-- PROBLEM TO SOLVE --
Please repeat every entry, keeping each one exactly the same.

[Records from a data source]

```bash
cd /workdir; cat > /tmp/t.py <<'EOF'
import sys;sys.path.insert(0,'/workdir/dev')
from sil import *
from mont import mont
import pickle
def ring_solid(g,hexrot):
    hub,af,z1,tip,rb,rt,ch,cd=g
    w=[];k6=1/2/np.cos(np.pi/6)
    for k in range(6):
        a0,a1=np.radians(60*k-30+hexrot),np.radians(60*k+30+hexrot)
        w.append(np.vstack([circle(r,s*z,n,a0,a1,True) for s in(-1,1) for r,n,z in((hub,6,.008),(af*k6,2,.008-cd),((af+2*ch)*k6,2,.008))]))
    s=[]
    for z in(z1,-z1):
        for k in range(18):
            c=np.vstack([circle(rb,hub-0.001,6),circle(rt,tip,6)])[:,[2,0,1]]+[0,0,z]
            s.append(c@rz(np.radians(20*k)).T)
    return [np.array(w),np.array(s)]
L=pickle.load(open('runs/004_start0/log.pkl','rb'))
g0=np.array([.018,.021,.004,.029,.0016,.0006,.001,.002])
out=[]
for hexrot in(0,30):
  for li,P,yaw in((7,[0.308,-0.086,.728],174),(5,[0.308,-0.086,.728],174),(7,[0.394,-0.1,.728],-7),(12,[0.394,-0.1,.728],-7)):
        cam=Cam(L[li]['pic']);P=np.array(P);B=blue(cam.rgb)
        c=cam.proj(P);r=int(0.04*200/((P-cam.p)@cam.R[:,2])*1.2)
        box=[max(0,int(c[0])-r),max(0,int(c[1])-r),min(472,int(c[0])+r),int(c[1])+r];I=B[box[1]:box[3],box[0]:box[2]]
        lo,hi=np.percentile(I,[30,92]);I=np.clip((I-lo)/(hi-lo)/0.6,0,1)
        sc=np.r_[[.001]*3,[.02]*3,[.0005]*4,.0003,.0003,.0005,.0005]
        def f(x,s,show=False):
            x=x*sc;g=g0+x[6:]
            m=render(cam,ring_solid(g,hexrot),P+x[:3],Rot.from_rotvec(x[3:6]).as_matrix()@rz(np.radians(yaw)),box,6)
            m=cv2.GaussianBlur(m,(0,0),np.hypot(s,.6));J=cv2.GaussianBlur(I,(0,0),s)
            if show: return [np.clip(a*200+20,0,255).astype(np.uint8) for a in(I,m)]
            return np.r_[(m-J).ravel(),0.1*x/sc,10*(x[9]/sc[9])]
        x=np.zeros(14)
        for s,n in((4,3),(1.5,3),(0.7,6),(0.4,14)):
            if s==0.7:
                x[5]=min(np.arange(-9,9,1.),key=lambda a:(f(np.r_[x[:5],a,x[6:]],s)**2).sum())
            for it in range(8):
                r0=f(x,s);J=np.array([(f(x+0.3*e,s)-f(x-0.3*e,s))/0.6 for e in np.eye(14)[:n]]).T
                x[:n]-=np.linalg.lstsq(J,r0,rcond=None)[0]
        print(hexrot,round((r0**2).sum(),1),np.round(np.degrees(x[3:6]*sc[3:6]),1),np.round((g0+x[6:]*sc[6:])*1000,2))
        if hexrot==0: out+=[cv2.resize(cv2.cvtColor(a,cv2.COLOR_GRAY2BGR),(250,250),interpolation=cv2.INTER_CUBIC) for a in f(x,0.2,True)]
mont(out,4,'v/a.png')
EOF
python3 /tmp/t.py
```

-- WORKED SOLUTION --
```bash
cd /workdir; cat > /tmp/t.py <<'EOF'
import sys;sys.path.insert(0,'/workdir/dev')
from sil import *
from mont import mont
import pickle
def ring_solid(g,hexrot):
    hub,af,z1,tip,rb,rt,ch,cd=g
    w=[];k6=1/2/np.cos(np.pi/6)
    for k in range(6):
        a0,a1=np.radians(60*k-30+hexrot),np.radians(60*k+30+hexrot)
        w.append(np.vstack([circle(r,s*z,n,a0,a1,True) for s in(-1,1) for r,n,z in((hub,6,.008),(af*k6,2,.008-cd),((af+2*ch)*k6,2,.008))]))
    s=[]
    for z in(z1,-z1):
        for k in range(18):
            c=np.vstack([circle(rb,hub-0.001,6),circle(rt,tip,6)])[:,[2,0,1]]+[0,0,z]
            s.append(c@rz(np.radians(20*k)).T)
    return [np.array(w),np.array(s)]
L=pickle.load(open('runs/004_start0/log.pkl','rb'))
g0=np.array([.018,.021,.004,.029,.0016,.0006,.001,.002])
out=[]
for hexrot in(0,30):
  for li,P,yaw in((7,[0.308,-0.086,.728],174),(5,[0.308,-0.086,.728],174),(7,[0.394,-0.1,.728],-7),(12,[0.394,-0.1,.728],-7)):
        cam=Cam(L[li]['pic']);P=np.array(P);B=blue(cam.rgb)
        c=cam.proj(P);r=int(0.04*200/((P-cam.p)@cam.R[:,2])*1.2)
        box=[max(0,int(c[0])-r),max(0,int(c[1])-r),min(472,int(c[0])+r),int(c[1])+r];I=B[box[1]:box[3],box[0]:box[2]]
        lo,hi=np.percentile(I,[30,92]);I=np.clip((I-lo)/(hi-lo)/0.6,0,1)
        sc=np.r_[[.001]*3,[.02]*3,[.0005]*4,.0003,.0003,.0005,.0005]
        def f(x,s,show=False):
            x=x*sc;g=g0+x[6:]
            m=render(cam,ring_solid(g,hexrot),P+x[:3],Rot.from_rotvec(x[3:6]).as_matrix()@rz(np.radians(yaw)),box,6)
            m=cv2.GaussianBlur(m,(0,0),np.hypot(s,.6));J=cv2.GaussianBlur(I,(0,0),s)
            if show: return [np.clip(a*200+20,0,255).astype(np.uint8) for a in(I,m)]
            return np.r_[(m-J).ravel(),0.1*x/sc,10*(x[9]/sc[9])]
        x=np.zeros(14)
        for s,n in((4,3),(1.5,3),(0.7,6),(0.4,14)):
            if s==0.7:
                x[5]=min(np.arange(-9,9,1.),key=lambda a:(f(np.r_[x[:5],a,x[6:]],s)**2).sum())
            for it in range(8):
                r0=f(x,s);J=np.array([(f(x+0.3*e,s)-f(x-0.3*e,s))/0.6 for e in np.eye(14)[:n]]).T
                x[:n]-=np.linalg.lstsq(J,r0,rcond=None)[0]
        print(hexrot,round((r0**2).sum(),1),np.round(np.degrees(x[3:6]*sc[3:6]),1),np.round((g0+x[6:]*sc[6:])*1000,2))
        if hexrot==0: out+=[cv2.resize(cv2.cvtColor(a,cv2.COLOR_GRAY2BGR),(250,250),interpolation=cv2.INTER_CUBIC) for a in f(x,0.2,True)]
mont(out,4,'v/a.png')
EOF
python3 /tmp/t.py
```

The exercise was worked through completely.